On December 2, television station WHIZ-TV in Zanesville reported the theft of $50,000 of equipment which had been taken when someone broke into the station after the close of business on Friday. White was arrested after police found the equipment at the WSWO offices and in a rented airplane hangar at the Springfield municipal airport. Local authorities also recovered in Springfield the truck that had been used to transport the equipment from Zanesville.

On December 6, WSWO-TV left the air for good after White's companies defaulted on more than $50,000 in loans made by First National Bank of Springfield. The bank obtained a court order to padlock the doors of the television station and force it off the air, which was executed by the Clark County Sheriff's Office. It was the second failure of a station in the region in 18 months; in 1971, WKTR-TV had closed as a result of fallout from the ABC bribery scandal.

With WSWO-TV dark, White's legal problems were only beginning. On December 13, White was taken from the Clark County jail to Muskingum County, to face additional charges related to the break-in. The Zanesville station recovered most of the equipment, though some of it had been damaged and rendered inoperable, according to WHIZ's chief engineer. The grand jury in Muskingum County indicted White in January 1973; White posted a combined $55,000 bond to the two counties to be released from jail. However, when White's Clark County trial was due to begin on January 31, he failed to show up, and his arrest was ordered again.

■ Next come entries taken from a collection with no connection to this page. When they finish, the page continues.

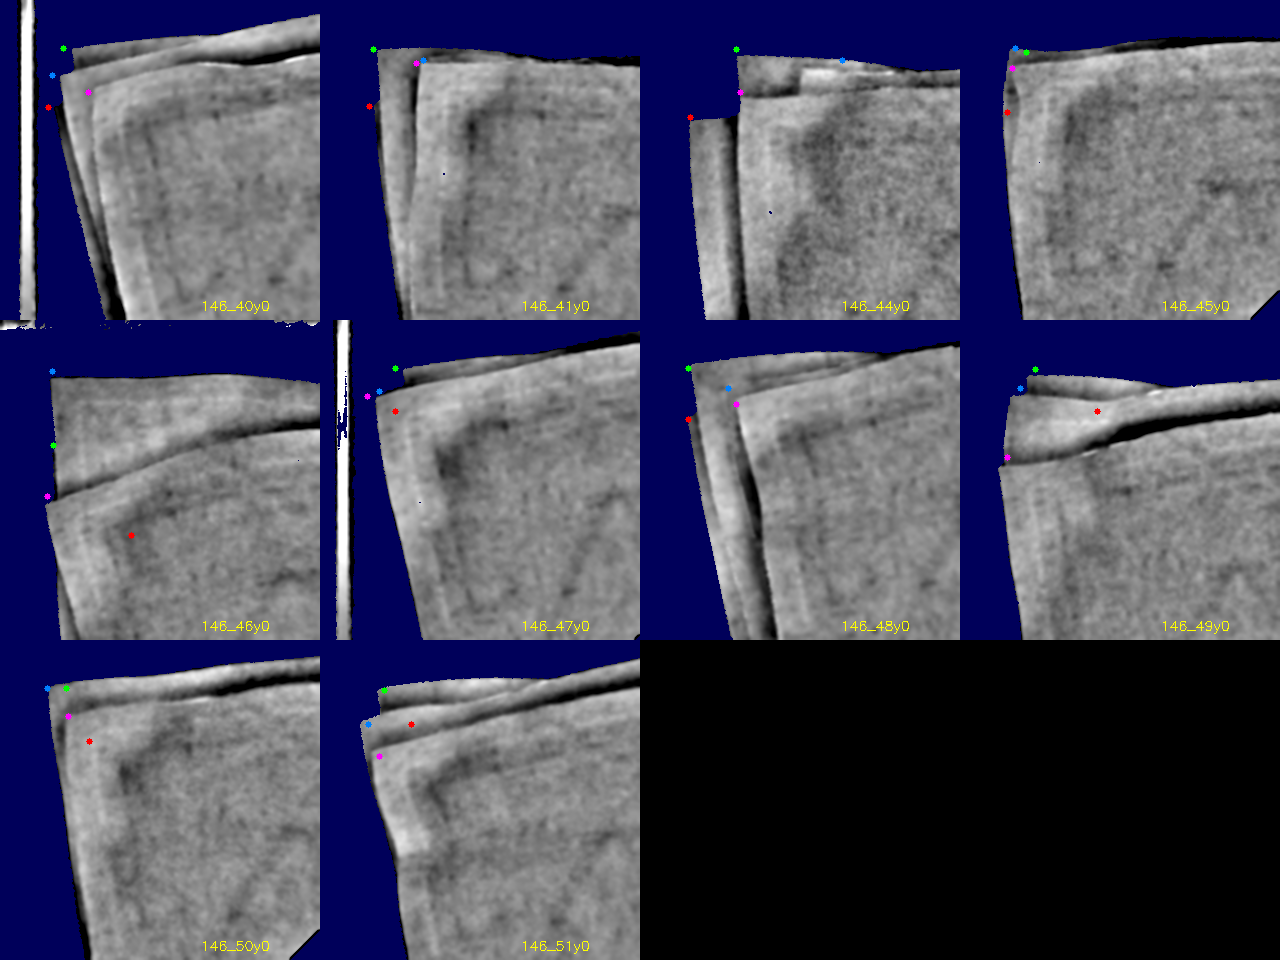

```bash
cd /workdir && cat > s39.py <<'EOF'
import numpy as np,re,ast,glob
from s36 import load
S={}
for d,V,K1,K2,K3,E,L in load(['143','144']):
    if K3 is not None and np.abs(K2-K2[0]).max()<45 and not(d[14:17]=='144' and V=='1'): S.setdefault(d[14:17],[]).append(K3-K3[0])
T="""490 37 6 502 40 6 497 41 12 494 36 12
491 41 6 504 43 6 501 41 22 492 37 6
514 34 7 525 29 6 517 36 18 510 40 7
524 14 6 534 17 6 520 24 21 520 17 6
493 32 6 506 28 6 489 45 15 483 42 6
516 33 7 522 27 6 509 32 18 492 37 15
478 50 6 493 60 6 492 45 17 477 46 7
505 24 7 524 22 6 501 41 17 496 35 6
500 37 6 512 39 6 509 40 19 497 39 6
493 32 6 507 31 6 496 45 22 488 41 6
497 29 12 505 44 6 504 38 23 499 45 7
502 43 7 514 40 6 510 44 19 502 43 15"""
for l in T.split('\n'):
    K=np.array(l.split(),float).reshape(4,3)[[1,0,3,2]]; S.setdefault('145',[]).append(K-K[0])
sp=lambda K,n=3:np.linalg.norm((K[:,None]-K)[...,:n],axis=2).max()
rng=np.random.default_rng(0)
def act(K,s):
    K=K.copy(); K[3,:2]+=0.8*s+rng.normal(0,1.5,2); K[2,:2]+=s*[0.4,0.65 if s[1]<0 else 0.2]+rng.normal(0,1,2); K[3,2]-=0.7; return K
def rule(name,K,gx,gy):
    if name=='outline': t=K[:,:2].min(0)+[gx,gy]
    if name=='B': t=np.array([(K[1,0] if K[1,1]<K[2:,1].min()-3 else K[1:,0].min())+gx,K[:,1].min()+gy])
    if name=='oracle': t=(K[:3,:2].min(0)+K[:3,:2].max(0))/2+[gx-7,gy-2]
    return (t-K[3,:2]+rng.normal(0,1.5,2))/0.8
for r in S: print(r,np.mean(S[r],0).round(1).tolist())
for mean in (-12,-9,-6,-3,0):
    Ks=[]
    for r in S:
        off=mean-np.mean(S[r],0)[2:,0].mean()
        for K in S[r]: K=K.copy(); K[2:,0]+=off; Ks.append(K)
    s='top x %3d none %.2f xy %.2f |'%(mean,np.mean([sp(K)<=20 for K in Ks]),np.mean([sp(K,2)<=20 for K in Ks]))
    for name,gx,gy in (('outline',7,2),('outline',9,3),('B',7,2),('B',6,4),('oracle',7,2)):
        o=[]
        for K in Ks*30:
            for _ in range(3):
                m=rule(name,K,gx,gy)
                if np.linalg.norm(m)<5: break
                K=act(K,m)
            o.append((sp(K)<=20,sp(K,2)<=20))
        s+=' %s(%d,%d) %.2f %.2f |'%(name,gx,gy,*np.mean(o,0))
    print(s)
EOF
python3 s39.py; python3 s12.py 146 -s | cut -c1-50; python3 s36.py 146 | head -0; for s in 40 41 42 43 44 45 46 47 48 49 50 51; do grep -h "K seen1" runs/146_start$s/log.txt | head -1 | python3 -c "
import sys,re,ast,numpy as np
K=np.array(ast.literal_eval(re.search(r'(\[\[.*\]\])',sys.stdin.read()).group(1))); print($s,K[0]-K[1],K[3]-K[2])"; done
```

White turned up three weeks later in Nashville, Tennessee, where he was arrested for driving an allegedly stolen car. In September, he pleaded guilty in Tennessee to charges regarding additional stolen equipment, namely a color camera valued at $5,000 that had been stolen in February 1972 from WLYH-TV of Lebanon, Pennsylvania. In pleading guilty in Tennessee, he admitted to the FBI that he had sold some of the WHIZ equipment to KOTV of Tulsa, Oklahoma, and had accepted a down payment on a video tape recorder he did not have from the campus TV station at Brigham Young University in Provo, Utah. Two months later, he was sentenced to a prison term of one to 20 years by Ohio authorities, to be served concurrently with a four-year sentence issued in Tennessee.

Much of the equipment used in operating WSWO-TV—and that was not stolen—was sold off to satisfy creditors. The studio facility and tower were acquired in 1978 by the Miami Valley Christian Broadcasting Association, which held a new channel 26 construction permit.